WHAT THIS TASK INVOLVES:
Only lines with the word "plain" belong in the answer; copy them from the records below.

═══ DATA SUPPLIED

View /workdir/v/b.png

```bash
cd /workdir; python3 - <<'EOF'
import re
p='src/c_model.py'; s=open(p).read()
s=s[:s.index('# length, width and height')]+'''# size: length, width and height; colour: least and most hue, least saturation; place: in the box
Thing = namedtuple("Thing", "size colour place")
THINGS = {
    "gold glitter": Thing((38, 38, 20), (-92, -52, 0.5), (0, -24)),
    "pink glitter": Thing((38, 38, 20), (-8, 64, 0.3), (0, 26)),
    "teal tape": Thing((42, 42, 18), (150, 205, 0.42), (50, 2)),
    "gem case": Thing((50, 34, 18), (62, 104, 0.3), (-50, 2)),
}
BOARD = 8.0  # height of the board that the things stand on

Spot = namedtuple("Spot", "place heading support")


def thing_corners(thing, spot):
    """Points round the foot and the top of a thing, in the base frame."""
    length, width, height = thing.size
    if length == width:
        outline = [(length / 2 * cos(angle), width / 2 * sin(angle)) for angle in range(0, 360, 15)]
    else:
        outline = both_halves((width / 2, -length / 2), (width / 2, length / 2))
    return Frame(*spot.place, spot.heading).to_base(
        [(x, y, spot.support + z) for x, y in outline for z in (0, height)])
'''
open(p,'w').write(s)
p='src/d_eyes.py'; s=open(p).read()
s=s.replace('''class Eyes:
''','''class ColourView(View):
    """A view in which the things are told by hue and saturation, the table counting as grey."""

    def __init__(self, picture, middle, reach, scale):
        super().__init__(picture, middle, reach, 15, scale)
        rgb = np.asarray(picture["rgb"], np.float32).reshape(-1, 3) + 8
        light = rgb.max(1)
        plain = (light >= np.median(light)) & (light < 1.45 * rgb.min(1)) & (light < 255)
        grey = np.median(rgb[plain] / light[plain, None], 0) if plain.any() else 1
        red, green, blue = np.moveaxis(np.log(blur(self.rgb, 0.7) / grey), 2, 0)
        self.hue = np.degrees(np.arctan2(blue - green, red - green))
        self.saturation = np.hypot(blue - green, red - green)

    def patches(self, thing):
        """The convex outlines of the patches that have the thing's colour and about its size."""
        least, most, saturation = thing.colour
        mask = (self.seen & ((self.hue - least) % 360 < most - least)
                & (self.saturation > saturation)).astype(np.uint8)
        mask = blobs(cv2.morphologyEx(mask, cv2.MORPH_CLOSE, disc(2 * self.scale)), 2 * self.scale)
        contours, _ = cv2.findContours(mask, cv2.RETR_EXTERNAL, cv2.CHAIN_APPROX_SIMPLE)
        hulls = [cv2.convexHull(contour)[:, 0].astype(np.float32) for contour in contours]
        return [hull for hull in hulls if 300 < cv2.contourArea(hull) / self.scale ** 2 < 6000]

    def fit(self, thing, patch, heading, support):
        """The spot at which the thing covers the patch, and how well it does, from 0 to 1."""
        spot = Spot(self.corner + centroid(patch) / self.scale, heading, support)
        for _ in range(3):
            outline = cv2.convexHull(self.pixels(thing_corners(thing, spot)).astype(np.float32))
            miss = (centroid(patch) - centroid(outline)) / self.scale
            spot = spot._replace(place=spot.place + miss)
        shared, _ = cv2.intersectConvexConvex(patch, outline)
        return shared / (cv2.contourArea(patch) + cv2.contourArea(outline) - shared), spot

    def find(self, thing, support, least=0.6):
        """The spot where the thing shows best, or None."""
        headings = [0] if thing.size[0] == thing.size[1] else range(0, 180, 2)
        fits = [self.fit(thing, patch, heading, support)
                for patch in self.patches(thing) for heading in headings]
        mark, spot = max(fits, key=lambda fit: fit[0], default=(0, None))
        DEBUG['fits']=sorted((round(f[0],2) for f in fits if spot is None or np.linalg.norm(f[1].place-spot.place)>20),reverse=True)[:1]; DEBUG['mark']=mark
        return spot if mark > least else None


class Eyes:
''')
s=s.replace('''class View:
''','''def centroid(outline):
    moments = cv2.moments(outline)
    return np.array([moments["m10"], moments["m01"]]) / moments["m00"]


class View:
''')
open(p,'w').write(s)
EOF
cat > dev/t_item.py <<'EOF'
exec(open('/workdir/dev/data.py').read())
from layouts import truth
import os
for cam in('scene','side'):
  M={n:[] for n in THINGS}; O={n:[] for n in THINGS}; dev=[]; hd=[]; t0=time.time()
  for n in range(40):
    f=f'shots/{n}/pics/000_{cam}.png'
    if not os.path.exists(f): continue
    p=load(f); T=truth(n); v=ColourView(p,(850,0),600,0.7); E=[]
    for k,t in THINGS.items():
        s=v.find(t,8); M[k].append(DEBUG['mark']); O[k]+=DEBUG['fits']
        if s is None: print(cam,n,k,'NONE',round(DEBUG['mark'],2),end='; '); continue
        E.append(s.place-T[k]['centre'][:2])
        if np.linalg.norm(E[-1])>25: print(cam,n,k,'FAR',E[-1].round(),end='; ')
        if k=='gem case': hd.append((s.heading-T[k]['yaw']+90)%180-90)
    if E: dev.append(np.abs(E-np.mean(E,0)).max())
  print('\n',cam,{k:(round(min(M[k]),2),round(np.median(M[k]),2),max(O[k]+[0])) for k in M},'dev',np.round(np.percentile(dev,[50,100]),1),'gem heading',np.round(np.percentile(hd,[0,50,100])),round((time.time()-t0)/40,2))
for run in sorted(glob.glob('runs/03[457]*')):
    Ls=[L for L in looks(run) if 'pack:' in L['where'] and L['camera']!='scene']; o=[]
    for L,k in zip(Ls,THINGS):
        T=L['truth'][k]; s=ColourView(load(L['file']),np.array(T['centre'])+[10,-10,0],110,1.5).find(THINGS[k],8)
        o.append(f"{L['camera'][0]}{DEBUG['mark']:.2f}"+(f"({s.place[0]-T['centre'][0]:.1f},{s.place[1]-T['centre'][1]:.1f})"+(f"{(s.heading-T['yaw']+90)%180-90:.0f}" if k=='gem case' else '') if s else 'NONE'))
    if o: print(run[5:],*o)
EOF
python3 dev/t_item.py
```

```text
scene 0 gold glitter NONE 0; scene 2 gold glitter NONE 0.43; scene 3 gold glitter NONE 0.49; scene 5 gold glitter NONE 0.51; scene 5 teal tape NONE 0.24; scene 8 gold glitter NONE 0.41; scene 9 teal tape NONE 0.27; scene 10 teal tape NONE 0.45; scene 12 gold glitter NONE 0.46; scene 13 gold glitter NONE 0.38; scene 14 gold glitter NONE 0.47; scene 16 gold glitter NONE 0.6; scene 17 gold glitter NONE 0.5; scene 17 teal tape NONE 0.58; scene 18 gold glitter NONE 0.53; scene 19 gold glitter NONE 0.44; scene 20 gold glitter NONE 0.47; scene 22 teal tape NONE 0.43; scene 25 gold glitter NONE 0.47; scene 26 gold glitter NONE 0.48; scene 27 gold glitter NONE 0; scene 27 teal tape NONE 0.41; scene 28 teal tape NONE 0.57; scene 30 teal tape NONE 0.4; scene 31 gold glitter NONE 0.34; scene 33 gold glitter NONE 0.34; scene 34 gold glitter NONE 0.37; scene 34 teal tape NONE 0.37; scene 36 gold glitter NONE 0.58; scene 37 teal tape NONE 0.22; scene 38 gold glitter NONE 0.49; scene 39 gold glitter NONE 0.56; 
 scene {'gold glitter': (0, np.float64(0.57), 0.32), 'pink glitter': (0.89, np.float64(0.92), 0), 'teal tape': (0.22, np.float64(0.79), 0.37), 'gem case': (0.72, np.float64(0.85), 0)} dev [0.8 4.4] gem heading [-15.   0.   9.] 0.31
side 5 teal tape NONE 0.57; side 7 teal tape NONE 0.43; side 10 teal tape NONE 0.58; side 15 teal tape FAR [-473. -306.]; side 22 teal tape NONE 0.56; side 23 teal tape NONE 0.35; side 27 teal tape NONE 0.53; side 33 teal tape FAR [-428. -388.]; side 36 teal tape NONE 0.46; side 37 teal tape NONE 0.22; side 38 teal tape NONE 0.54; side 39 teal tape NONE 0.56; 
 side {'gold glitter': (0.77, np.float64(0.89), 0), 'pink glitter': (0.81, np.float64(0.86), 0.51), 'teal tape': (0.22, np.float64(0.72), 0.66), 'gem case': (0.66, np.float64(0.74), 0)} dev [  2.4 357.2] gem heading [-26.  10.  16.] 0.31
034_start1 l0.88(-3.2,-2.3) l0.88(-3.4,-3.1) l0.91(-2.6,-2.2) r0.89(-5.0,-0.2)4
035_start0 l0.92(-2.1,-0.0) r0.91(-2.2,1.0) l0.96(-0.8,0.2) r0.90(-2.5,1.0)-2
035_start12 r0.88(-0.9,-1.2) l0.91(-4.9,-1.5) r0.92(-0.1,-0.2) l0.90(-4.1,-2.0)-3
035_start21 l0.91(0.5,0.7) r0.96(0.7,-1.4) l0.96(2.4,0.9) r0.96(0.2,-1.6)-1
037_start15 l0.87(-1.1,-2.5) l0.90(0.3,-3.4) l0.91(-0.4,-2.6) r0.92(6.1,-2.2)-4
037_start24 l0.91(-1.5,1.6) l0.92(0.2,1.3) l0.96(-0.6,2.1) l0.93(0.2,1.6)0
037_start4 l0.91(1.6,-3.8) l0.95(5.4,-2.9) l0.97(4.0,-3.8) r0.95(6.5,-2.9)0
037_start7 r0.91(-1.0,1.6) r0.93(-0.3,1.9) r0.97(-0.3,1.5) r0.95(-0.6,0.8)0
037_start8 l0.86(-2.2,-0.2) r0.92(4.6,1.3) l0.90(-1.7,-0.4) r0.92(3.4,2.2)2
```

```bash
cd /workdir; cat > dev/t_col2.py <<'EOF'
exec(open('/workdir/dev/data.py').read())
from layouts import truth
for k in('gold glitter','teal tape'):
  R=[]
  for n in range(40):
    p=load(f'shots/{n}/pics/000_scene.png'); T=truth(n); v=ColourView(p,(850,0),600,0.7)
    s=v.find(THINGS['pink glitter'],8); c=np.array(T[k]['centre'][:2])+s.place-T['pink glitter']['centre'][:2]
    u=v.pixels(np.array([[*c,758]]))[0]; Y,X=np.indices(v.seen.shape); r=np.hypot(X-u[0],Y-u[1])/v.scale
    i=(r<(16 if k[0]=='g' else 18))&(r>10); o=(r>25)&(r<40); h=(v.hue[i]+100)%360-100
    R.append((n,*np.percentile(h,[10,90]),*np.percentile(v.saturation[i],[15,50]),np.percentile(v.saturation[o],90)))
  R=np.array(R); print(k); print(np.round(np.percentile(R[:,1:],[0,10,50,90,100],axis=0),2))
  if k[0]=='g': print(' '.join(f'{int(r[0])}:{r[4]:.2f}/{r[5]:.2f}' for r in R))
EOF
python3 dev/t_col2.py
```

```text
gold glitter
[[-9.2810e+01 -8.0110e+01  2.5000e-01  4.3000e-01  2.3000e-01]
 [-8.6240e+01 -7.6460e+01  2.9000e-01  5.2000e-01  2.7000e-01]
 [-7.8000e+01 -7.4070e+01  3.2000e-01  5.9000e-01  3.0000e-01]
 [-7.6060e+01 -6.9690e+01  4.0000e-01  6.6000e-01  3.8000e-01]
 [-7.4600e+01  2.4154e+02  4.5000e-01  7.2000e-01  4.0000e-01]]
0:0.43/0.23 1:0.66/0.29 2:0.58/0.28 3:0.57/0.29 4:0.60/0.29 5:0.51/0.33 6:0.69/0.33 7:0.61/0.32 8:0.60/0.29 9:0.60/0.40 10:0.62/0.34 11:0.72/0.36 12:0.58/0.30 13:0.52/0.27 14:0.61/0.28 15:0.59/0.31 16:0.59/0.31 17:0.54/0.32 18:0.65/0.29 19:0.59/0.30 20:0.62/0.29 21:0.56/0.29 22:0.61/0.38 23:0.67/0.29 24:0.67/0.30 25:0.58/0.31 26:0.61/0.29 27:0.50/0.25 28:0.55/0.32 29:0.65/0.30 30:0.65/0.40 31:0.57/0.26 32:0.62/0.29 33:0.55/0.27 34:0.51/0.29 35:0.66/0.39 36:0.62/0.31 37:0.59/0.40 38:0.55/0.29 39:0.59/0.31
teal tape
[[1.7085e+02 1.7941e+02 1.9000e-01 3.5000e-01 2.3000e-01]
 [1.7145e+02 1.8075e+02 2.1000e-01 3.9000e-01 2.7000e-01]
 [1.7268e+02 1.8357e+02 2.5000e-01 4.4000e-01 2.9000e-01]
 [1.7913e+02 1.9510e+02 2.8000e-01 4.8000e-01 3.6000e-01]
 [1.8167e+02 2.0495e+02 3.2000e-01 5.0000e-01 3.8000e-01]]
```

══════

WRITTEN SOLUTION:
        plain = (light >= np.median(light)) & (light < 1.45 * rgb.min(1)) & (light < 255)
        grey = np.median(rgb[plain] / light[plain, None], 0) if plain.any() else 1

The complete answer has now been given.